Page 31 of Love Her

“Huh?”

“Dating. Yes or no.”

“I don’t know.”

Because I don’t. Can I date? Sure. My parents would love it. Heck, I think my kids would love it more. Have I? Hell no. I’ve been too busy trying to figure out how I was so stupid to give a man nine years of my life to only walk away with a suitcase of clothes and a few photos.

“I would like to take you out. If I were to ask you, what would you say?”

He moves a fraction of an inch, one hand resting on the counter next to me. I’m not caged and could easily move if I wanted. I don’t.

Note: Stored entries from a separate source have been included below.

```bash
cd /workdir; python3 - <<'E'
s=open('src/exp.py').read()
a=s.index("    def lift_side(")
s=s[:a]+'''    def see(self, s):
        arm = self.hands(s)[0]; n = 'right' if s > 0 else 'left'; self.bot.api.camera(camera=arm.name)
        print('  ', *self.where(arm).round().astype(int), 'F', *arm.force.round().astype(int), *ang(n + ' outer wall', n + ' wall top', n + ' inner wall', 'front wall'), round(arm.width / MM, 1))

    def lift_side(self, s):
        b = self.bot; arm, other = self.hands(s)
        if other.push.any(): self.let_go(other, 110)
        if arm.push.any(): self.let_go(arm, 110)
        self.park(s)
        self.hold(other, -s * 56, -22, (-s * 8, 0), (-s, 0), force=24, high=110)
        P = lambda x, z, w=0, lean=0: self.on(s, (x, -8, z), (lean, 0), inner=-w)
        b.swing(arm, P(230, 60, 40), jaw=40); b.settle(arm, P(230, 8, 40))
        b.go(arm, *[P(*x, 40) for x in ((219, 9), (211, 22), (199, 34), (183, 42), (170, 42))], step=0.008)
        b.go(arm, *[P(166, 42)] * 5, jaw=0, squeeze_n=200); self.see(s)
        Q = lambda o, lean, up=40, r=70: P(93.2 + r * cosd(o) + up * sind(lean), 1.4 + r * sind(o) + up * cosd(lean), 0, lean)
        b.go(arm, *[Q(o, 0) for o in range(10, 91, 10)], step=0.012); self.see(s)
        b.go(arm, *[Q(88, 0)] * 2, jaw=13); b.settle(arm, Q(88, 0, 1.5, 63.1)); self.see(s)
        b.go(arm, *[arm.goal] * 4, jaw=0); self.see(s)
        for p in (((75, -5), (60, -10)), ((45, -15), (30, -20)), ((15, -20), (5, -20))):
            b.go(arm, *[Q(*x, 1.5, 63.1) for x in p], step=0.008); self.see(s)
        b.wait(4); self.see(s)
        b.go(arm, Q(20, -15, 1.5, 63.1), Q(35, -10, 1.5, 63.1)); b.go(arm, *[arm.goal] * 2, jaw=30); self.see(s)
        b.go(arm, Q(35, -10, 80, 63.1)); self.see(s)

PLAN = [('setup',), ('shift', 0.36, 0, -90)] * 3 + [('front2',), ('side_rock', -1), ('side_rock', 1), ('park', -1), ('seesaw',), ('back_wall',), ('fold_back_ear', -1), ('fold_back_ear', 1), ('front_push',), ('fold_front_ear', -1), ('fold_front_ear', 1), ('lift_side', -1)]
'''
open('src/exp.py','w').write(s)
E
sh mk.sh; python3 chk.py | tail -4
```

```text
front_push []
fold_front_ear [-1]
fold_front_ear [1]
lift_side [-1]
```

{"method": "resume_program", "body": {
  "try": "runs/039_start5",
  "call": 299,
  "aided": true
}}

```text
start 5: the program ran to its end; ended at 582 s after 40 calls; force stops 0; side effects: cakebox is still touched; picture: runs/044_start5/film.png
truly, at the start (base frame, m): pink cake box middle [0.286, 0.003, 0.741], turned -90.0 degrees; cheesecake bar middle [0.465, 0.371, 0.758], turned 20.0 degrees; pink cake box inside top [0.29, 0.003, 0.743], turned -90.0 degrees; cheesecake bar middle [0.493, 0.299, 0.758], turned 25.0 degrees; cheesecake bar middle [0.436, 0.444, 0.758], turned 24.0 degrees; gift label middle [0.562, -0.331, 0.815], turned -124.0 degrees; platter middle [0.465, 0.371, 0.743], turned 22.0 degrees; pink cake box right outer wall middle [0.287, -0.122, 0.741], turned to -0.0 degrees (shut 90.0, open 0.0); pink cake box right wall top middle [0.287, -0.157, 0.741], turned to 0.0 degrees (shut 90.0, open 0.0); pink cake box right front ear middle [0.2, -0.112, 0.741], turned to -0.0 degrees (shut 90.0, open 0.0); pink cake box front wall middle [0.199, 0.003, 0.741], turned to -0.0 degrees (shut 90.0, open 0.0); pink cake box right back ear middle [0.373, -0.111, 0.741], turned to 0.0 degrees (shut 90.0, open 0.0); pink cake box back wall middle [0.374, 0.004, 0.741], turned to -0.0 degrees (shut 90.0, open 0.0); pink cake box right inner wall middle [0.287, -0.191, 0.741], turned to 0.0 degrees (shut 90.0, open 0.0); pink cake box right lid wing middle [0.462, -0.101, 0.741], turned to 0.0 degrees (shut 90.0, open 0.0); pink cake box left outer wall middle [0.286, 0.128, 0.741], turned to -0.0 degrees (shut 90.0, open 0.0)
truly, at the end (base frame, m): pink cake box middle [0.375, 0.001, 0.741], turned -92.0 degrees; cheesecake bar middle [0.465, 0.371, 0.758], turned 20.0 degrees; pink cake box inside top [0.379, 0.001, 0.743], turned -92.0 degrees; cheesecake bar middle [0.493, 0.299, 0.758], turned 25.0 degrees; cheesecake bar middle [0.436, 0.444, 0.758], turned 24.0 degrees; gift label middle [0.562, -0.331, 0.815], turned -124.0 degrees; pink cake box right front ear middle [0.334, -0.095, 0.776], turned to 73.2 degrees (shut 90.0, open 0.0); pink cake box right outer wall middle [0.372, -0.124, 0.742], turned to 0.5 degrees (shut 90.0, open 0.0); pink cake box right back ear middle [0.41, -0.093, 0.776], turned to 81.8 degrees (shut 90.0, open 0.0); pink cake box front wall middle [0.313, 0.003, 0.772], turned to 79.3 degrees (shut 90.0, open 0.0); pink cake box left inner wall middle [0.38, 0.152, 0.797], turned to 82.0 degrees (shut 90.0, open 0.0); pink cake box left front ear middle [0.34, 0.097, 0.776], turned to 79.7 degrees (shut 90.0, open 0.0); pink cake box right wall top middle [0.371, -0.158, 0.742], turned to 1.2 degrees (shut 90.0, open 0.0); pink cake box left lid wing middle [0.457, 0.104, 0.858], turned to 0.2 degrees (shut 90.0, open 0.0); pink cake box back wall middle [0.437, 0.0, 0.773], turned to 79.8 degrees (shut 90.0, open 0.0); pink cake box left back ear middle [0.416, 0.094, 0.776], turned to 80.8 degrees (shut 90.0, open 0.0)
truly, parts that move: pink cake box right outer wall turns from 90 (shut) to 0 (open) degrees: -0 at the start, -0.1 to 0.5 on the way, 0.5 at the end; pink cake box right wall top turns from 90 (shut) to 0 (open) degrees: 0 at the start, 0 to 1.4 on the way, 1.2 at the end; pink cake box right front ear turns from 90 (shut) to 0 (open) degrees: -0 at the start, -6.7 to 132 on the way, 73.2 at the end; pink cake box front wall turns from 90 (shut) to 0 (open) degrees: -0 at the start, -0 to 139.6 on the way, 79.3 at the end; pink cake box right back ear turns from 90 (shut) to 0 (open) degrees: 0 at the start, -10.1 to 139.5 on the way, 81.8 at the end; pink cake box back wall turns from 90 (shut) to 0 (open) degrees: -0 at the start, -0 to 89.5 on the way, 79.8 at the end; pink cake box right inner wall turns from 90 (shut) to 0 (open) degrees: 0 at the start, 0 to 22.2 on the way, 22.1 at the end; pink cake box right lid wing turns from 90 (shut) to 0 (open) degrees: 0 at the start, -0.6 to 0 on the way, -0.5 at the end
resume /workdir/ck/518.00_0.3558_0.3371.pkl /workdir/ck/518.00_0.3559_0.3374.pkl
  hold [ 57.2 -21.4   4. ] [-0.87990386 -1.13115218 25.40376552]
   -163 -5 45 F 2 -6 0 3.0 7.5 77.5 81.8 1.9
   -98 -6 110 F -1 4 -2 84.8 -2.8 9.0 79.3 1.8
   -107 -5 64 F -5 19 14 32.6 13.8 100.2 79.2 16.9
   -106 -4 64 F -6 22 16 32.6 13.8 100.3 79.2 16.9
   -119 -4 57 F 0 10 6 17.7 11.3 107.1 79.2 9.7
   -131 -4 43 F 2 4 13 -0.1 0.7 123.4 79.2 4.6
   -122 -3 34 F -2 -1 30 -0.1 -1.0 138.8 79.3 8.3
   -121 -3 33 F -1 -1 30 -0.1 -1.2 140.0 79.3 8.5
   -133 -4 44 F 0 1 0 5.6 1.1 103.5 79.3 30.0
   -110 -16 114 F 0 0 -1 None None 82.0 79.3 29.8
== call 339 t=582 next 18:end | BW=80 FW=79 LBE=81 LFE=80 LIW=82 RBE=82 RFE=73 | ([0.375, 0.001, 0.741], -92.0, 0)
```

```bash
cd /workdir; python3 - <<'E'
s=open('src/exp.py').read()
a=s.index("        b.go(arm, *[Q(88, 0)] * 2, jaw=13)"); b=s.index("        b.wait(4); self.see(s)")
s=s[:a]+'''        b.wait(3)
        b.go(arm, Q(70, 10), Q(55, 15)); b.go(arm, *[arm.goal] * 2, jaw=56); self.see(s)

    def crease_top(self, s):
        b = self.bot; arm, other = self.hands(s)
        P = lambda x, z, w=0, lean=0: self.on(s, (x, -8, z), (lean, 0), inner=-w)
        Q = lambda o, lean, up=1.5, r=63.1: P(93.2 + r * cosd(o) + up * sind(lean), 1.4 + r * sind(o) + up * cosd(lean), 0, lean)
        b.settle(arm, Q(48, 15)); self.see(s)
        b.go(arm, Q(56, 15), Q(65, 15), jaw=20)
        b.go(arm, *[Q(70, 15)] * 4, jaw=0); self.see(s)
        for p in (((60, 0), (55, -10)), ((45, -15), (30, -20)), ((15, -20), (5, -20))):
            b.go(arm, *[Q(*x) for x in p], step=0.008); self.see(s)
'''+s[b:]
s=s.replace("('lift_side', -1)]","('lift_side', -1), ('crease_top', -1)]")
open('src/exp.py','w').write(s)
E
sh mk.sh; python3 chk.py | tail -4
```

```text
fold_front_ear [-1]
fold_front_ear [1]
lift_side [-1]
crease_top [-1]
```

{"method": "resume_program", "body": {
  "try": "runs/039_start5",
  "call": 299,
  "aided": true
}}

“I think I would say yes.”

Slowly, he smiles. His big brown eyes brighten. I notice for the first time how long his lashes are. Slowly he blinks, his gaze dropping to my lips. My breathing increases in anticipation.

“Lis?”

“Hmm?”

“I’d like to kiss you.”

“Mm-hmm.”

He’s rendered me speechless already and he hasn’t even touched me. Slowly, he steps into my space, his free hand resting on my hip while he lifts the hand from the counter and cups my face. His thumb, rubbing circles on my cheekbone is rough on my soft skin, sending shivers down my spine.

Time stands still as he leans down, lips gently brushing across mine. It’s barely a touch, so light I wonder if I’ve imagined it. I know I didn’t when he brushes them again, this time with purpose. His lips are soft and full. I’ve wondered how I’d feel in this moment. The first kiss after Michael. I realize quickly this isn’t only the first post-divorce kiss, this is the best first kiss of my life.

When the hand on my waist tightens and pulls my body flush to him, I feel the ground turn to lava beneath my feet. It’s the only way I can describe the heat that runs through my body. From my feet to my chest, it’s warm and fiery. His body is hard, and I melt into it greedily. The connection of my breast on his chest pushes a moan from my mouth, an invitation for his tongue.

For what feels like hours, we lose ourselves in the kiss. Consumed by the newness of it all, I’m aware of every nerve ending in my body wakening like a bear after a long winter nap. The need to touch him. To be touched by him is too much.

Slowing down the pace, Connor pulls back, his forehead resting on mine. Both of us breathing heavy but not moving. Finally, he takes a small step back and lifts his hands to cup both sides of my cheeks. Tilting my head back, he searches my face like he’ll find an answer to a burning question.

“Was that too much?”

Smiling, I shake my head, still unable to put two words together. He laughs, places a peck to my lips. “Good thing we got that first kiss out of the way before our first date.”

That makes me laugh and because I’m feeling brazen, I lift to my toes and place a kiss to his lips. “Best to get that out of the way.”

“I’m going to go before it gets too hard to leave.”

Nodding, I let him take my hand, linking our fingers as he walks to the door. Unlocking the deadbolt, he opens it and turns to face me.

“Thanks for the pie. I’ll call you tomorrow. Okay?”

“Do you have my number?”

“Benefits of being a coach.”

The smile on my face must be blinding, but I can’t find a reason to care. Connor jumps from the top step to the walkway and turns around. His grin matches mine as he winks and jogs down to his truck. When he’s settled behind the wheel, I close the door and flip the lock again.

Resting my back to the hardwood, I lift my fingers to my lips and wonder what in the world just happened.